Орка тем временем полоскала свою одежду, и Нарендилу показалось, что по воде плывет та же серая пыль. Да полно, чары ли это? Может, в деревне поветрие, и таким путем они избавляются от заразы? Тогда почему она одна – остальные не знают? Или не хотят?.. Мокрые мохнатые штаны она сразу же натянула на себя. Эльф содрогнулся, подумав о сырой холодной шкуре, но орка повеселела, даже скалиться перестала. Губы ее шептали что-то – не то заклятия, не то проклятия.
Надев куртку и застегнув грубые пряжки, она принялась собирать то, что разложила на берегу. Нарендил понял, что сейчас она уйдет, и орочья тайна останется неразгаданной. Нет, этого допустить нельзя. Надо попытаться заговорить с ней, а там уж как выйдет – если своей охотой не расскажет, поймаю, а убежит – так убежит… Нарендил вышел из-за скалы и тихонько звякнул котелком.
Орка, не издав ни звука, стремительно метнулась в сторону, и тут же упала – должно быть, ногу свело. Упала неловко, вперед, и безжалостно замолотила руками по онемевшему бедру, злобно всхлипывая и шипя, как вода, пролитая в очаг. Звериная гримаса, в которой смешались боль и бешенство, делала орку похожей на рысь в ловушке, недоставало только прижатых ушей, и когда Нарендил подумал об этом, ему померещилось превращение – полосатая шерсть на лице, когтистые лапы вместо судорожно сжатых кулаков… Самое зловещее из наваждений Сумеречья предстало перед ним воочию, и, как ни стыдно признаться, его охватил страх. Но тут она умолкла, застыла без движения, точно увидела что-то, затем спокойно уселась прямо на землю и принялась гладить и растирать ногу, не сводя с Нарендила подозрительных глаз.

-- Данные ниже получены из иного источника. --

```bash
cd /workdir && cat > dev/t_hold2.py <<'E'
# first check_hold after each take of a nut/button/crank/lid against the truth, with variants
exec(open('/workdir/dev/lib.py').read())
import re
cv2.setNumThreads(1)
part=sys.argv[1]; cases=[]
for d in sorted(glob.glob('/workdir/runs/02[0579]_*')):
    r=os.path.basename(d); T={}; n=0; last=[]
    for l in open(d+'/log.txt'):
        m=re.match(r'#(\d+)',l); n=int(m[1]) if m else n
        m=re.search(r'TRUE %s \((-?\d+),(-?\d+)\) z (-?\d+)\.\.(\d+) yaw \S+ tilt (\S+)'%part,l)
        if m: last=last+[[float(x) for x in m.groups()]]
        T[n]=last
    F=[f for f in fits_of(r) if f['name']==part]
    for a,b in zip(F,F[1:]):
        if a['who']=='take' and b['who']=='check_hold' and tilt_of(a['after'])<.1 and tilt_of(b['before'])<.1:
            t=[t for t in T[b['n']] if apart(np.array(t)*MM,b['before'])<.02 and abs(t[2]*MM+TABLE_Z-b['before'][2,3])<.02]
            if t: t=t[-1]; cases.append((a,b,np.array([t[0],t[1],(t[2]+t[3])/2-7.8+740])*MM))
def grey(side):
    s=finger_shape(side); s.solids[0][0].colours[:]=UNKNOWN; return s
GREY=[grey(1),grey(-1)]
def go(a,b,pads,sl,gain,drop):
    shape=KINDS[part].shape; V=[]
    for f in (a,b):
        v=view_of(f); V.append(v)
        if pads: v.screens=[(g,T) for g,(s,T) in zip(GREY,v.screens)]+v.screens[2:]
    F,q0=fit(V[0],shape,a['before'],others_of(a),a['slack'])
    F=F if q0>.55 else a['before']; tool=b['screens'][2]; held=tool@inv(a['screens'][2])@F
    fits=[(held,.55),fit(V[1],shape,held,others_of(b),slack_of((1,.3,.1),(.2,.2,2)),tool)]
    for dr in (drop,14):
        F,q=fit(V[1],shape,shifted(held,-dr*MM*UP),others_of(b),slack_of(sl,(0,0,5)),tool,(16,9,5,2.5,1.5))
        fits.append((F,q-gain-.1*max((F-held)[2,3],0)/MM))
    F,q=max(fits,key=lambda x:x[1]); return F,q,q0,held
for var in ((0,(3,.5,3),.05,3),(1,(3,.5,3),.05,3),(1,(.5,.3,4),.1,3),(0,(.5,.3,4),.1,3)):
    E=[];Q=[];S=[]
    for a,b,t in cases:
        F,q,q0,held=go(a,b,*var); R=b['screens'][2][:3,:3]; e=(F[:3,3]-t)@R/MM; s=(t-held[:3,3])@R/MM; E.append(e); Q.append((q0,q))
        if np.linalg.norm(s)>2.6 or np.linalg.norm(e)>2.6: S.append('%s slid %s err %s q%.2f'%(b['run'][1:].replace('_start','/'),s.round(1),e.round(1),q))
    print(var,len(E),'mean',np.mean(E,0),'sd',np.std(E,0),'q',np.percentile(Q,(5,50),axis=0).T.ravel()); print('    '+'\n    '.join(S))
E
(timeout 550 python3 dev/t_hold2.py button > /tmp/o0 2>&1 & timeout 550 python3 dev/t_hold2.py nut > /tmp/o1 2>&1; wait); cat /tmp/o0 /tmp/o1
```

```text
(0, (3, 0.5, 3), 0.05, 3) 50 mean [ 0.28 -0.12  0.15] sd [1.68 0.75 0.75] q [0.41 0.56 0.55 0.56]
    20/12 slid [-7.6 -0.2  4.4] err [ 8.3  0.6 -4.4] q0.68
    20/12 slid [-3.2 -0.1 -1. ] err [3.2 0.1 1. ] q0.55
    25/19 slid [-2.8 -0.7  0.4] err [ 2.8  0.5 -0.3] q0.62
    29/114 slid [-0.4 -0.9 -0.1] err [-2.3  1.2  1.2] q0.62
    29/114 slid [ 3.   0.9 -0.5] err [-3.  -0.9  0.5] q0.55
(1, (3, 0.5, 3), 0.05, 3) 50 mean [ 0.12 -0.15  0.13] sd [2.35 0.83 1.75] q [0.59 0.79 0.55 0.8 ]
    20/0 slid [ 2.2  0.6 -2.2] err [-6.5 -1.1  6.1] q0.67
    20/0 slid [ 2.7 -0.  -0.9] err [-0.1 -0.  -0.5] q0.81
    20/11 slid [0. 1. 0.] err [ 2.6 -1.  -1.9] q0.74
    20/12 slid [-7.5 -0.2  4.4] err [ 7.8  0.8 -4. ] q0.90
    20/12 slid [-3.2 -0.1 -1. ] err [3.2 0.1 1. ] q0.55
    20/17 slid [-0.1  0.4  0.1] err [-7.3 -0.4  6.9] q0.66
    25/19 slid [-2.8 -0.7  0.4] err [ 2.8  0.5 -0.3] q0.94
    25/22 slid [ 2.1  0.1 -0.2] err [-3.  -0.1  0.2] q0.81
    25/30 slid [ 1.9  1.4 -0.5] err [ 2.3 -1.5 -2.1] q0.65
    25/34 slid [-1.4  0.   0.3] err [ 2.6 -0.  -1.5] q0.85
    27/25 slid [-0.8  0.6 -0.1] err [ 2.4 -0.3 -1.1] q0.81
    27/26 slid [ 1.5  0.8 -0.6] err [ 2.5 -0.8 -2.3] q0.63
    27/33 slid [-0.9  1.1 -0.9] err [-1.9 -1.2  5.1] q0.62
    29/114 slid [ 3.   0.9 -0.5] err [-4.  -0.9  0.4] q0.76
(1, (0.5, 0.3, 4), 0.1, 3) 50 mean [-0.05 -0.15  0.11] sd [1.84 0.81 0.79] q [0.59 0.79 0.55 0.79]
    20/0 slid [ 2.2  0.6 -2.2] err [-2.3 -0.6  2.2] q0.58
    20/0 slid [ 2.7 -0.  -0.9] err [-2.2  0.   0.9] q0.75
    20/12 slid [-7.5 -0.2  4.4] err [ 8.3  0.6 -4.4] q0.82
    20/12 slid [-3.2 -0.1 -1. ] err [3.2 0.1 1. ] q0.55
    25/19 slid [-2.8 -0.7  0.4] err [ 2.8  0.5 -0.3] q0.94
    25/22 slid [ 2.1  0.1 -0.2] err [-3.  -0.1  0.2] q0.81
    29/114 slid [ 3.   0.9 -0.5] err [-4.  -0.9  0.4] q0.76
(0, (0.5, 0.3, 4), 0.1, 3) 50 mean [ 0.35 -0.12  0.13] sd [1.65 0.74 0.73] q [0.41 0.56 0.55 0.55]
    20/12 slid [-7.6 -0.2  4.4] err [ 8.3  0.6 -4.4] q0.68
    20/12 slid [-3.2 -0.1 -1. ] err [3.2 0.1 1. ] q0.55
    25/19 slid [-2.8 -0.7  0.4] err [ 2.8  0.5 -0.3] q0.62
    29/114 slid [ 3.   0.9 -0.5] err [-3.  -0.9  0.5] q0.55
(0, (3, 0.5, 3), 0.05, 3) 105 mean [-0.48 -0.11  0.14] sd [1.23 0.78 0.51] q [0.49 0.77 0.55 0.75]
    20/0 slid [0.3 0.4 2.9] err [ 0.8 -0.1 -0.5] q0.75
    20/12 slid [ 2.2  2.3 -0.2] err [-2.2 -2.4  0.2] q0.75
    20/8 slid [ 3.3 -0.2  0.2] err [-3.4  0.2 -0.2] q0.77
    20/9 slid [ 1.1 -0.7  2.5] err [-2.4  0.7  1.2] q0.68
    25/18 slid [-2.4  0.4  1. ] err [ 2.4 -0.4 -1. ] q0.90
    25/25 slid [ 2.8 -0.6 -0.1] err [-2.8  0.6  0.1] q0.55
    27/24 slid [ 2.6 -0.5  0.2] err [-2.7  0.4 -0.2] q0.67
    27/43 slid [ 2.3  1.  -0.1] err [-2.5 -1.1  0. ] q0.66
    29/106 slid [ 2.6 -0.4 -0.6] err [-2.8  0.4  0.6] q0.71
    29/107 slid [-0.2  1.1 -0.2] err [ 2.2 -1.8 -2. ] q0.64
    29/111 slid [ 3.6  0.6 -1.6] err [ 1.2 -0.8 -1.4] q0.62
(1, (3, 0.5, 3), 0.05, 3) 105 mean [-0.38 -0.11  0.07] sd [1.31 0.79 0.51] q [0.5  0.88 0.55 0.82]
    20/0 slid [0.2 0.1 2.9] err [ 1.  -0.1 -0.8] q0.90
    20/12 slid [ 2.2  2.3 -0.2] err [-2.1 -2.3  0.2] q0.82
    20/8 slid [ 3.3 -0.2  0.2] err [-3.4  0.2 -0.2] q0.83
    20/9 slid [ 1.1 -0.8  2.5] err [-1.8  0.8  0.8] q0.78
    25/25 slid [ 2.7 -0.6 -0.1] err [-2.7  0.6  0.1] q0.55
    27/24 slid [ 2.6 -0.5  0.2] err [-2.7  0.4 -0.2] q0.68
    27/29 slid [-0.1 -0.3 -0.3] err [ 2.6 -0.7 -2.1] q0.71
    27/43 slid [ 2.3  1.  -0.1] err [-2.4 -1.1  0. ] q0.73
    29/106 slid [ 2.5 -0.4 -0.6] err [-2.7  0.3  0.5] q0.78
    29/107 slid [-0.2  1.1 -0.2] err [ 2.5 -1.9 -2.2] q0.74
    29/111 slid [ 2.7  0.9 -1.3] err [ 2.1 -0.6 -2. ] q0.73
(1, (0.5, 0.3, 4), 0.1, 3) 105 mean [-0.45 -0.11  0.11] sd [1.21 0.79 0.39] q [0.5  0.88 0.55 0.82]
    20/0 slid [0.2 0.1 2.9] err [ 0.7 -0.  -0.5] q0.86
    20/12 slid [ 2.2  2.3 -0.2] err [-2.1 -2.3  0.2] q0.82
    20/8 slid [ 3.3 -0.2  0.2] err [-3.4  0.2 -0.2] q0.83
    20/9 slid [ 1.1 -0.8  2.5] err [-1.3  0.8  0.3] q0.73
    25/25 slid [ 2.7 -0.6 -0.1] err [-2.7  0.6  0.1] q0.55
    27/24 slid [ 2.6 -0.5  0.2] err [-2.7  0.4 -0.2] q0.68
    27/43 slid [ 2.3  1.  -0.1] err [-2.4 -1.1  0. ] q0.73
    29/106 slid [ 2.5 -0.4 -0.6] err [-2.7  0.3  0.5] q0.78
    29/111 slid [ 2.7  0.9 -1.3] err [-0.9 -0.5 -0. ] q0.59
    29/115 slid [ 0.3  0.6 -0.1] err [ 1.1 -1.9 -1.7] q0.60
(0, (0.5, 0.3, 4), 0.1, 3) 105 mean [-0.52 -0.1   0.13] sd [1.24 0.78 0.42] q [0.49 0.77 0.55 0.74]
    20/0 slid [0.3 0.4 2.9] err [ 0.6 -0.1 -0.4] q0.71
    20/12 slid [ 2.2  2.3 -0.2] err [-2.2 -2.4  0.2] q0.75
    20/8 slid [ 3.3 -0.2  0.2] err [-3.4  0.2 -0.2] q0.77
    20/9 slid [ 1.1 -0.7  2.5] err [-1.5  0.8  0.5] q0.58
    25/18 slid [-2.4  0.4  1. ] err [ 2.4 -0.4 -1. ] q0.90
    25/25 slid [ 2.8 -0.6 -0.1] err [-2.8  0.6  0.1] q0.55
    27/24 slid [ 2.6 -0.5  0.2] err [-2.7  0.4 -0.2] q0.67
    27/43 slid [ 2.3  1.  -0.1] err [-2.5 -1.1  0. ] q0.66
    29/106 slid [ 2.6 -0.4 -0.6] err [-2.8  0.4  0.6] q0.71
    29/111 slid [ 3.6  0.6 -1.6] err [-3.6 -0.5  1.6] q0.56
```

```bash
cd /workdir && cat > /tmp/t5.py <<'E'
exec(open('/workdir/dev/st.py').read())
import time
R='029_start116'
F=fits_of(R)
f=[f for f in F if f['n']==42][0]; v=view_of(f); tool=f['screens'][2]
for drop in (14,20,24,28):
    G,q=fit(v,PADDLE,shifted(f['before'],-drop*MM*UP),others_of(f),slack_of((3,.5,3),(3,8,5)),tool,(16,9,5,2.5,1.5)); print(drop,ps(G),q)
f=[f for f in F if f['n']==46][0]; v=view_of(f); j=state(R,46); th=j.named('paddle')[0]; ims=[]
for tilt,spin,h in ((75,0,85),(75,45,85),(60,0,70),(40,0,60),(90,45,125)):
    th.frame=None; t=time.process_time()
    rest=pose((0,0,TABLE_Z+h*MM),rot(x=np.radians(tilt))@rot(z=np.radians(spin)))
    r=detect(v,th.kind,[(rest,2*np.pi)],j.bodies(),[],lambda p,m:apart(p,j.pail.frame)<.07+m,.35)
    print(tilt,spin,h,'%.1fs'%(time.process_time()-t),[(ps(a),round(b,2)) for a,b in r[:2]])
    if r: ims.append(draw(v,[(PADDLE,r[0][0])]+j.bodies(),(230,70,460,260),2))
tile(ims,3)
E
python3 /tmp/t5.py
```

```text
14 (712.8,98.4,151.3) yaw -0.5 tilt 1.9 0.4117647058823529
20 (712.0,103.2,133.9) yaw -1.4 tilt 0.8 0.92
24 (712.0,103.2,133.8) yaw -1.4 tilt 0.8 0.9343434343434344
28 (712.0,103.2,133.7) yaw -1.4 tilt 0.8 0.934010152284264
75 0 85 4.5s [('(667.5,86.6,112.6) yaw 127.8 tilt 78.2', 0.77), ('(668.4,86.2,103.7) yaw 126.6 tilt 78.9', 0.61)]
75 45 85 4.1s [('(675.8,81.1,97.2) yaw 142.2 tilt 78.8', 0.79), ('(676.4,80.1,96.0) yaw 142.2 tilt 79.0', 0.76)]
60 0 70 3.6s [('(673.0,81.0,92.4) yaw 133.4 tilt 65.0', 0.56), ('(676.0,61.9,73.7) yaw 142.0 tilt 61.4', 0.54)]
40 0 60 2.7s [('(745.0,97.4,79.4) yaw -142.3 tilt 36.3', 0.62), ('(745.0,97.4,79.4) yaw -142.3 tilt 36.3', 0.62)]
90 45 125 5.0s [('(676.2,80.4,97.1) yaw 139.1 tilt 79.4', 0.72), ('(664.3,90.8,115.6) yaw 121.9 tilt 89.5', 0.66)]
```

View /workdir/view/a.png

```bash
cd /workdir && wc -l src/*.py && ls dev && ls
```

– Прости, что причинил тебе беспокойство, – сказал Нарендил на Всеобщем языке, стараясь говорить как можно более внятно и не трогаясь с места. – Я только хотел набрать воды. Могу ли я тебе помочь?
– Поганый эльф, – сказала орка. Слова Всеобщего языка она выговаривала со странным акцентом. И тон был странен, как будто она не обругала его, а просто поздоровалась, или сама для себя отметила его появление. Теперь он наконец-то узнал ее: это была та самая, вчерашняя, которую он окунул в ручей. Тот же голос, похожий на крик чайки, то же сердитое лицо под шапкой волос.
– Ты меня не бойся, – сказал он.
– Я тебя не боюсь, – злобно ответила орка, уставившись в сторону. Короткий вздернутый нос и длинный подбородок, выдвинутый вперед, придавали ей надменный вид. – Ты грязный вонючий эльф. Чего это я буду тебя бояться?
– А кого ты боишься?
– Я?! Я никого не боюсь! – она резко повернулась к нему, оскалившись и прижав верхнюю губу к носу. – Я – воин, а вы все – навоз!
– Ты – воин? – с улыбкой спросил Нарендил. – А разве женщине пристало быть воином?
– Говори дальше, эльфийская падаль, – угрожающе-спокойно сказала орка, – и этот камень войдет тебе в рот.
Вот злющая тварь, – подумал Нарендил. Но я и в самом деле никогда не видел их женщин на поле битвы. Почему она обиделась?
– Я чем-то обидел тебя?
– Уходи отсюда, – был ответ, – или получишь камнем.
Но Нарендил решил не отступать.
– Может быть, ты затаила гнев за вчерашнее? – осторожно спросил он и сделал маленький шаг вперед. – Я и вправду обошелся с тобой грубо, но ты ведь попала в меня камнем, плечо до сих пор болит.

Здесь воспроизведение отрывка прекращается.